As explained by Whitehurst and Lonigan, Clay's concept of emergent literacy stands as an alternative understanding to the traditional idea that literacy beings in a specific moment in time, that being when formal instruction is begun. This is the present commonly used "reading readiness" approach, which draws a distinction between the phases of "prereading" and "reading." The reading readiness approach contends reding acquisition is dependent upon--and thus measures for skill acquisition--categories such as language use and reading concepts.
In contrast to reading readiness and similar approaches, Clay's emergent literacy is dependent on the idea that reading acquisition occurs across a continuum. The emergent reading approach involves the same skill acquisition categories as reading readiness does but includes an additional set of categories of skills. The first categories, shared by reading readiness and emergent literacy approaches, are termed in emergent literacy theory "outside-in skills," which are, as has been said, skills such as language use and reading concepts. The second set of skills, which are particular to emergent literacy, are termed "inside-out skills" and comprise such skills as phonological awareness (language sound differentiation) and letter knowledge.

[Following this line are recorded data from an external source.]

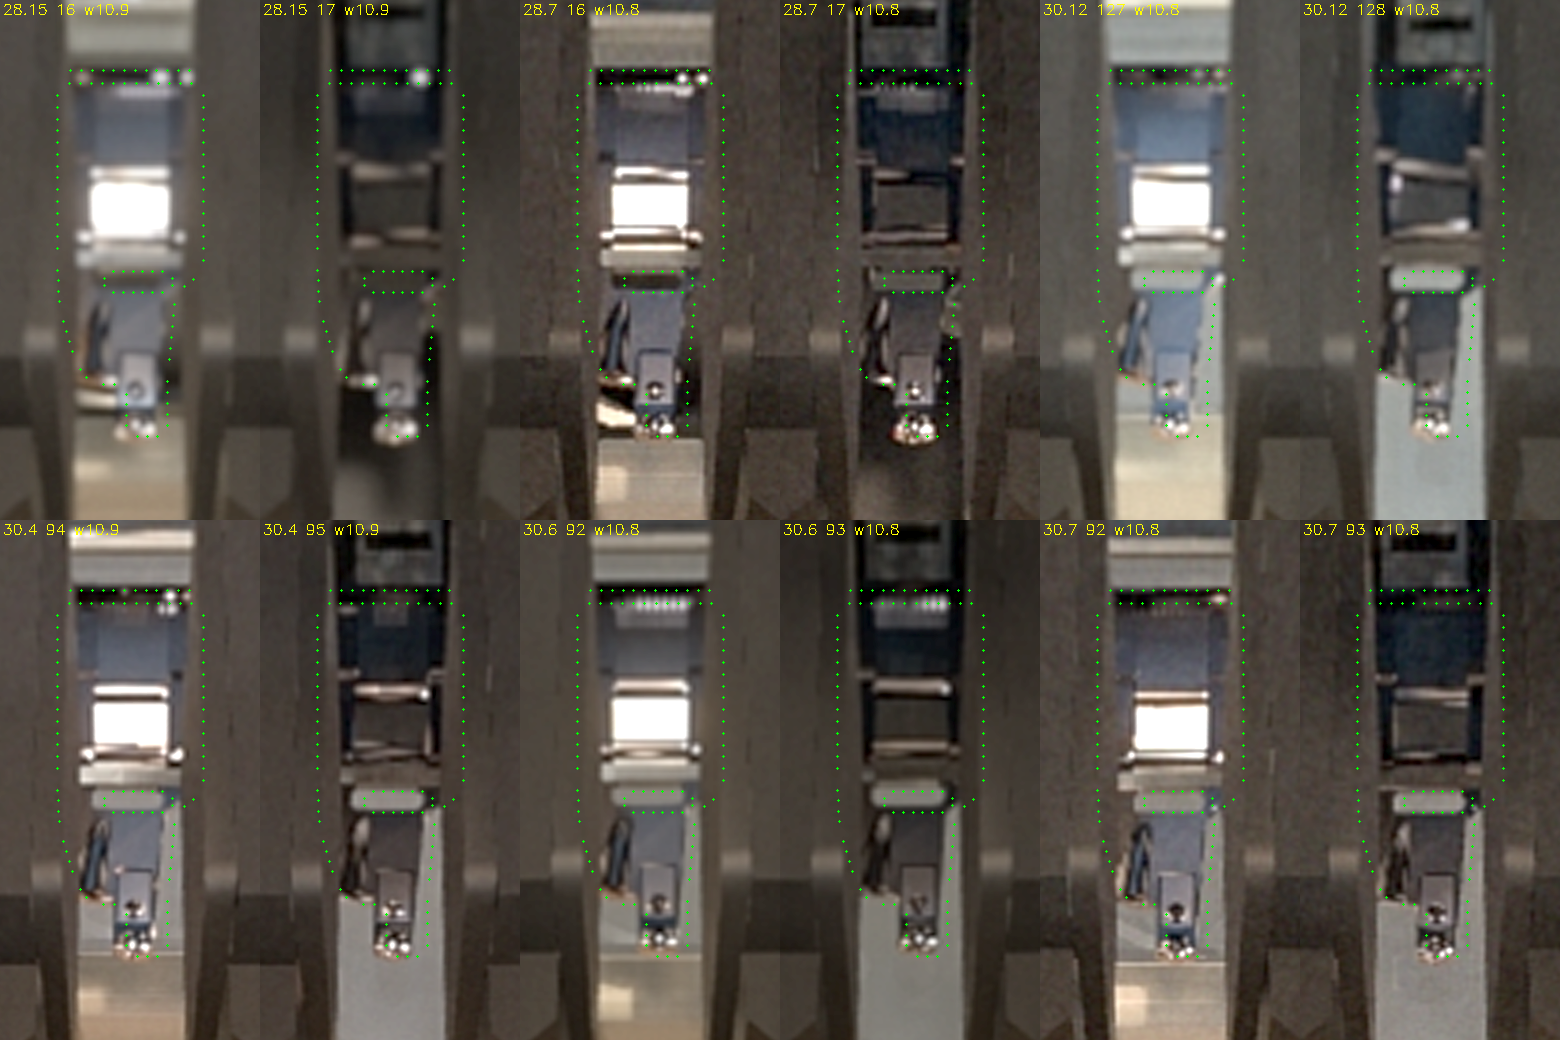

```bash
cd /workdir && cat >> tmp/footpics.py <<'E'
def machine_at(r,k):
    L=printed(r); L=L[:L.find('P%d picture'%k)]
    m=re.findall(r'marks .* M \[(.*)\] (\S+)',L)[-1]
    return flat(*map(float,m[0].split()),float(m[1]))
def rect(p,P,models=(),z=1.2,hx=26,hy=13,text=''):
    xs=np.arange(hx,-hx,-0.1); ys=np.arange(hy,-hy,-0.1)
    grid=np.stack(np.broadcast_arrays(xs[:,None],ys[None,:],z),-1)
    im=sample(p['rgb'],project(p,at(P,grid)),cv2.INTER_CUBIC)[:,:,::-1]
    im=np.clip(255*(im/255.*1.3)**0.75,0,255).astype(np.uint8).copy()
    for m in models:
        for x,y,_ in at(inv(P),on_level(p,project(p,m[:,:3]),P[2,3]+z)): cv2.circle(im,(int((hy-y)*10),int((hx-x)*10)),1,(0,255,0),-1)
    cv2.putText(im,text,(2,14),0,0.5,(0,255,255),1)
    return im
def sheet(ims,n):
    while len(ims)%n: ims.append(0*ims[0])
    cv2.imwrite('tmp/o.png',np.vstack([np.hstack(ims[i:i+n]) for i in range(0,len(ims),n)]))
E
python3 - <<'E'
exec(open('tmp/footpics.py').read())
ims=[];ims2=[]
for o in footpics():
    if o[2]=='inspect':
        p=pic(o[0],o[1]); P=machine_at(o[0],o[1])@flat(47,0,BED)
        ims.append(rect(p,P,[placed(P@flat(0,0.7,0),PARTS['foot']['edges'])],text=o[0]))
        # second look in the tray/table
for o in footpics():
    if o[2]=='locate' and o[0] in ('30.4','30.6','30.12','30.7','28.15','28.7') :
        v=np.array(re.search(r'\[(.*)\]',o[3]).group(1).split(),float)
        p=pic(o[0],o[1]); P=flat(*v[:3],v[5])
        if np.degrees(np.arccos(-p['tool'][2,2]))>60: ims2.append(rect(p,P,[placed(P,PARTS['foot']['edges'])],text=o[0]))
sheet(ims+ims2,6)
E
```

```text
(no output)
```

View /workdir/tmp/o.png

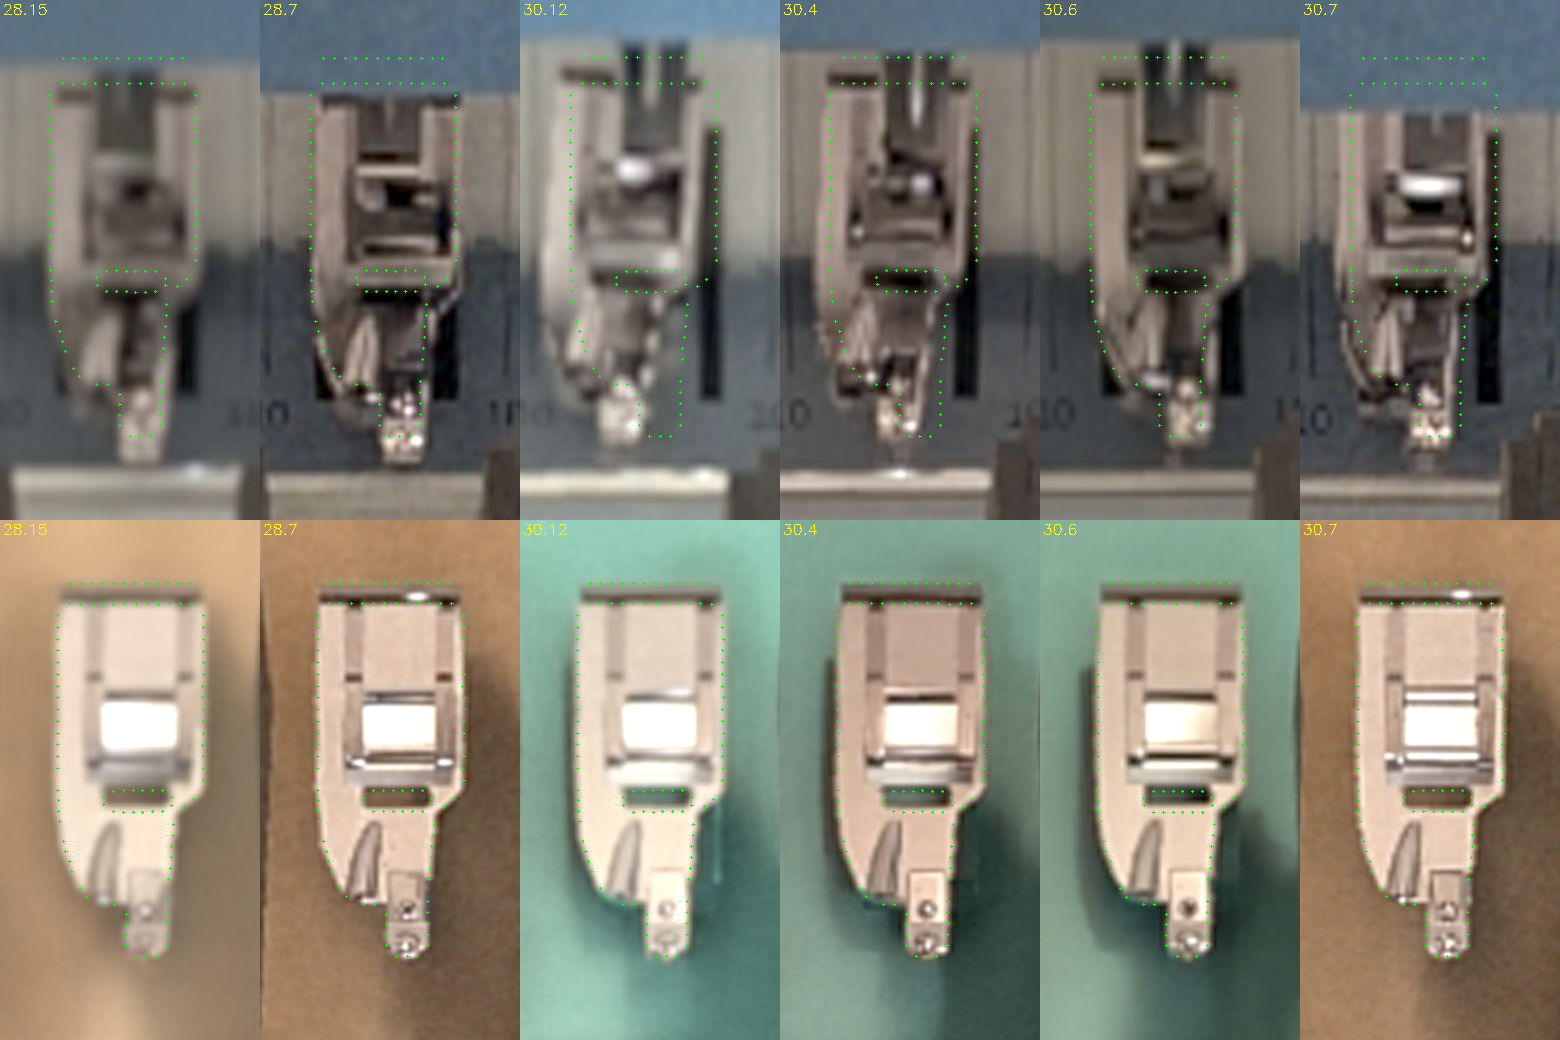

Emergent literacy theory holds that these two sets of skills come from different experiences and are influential for the child's literacy at different segments of time during reading acquisition. Therefore, in emergent literacy, literacy acquisition originates early in the child's life instead of beginning with formal instruction. Further, because in the emergent literacy approach two skill sets, or "domains," are integral to reading acquisition, there is no demarcated division between prereading and "real" reading.
["Child Development and Emergent Literacy," Grover J. Whitehurst and Christopher J. Longin. Child Development, June 1998, Volume 3, Page 848-872.]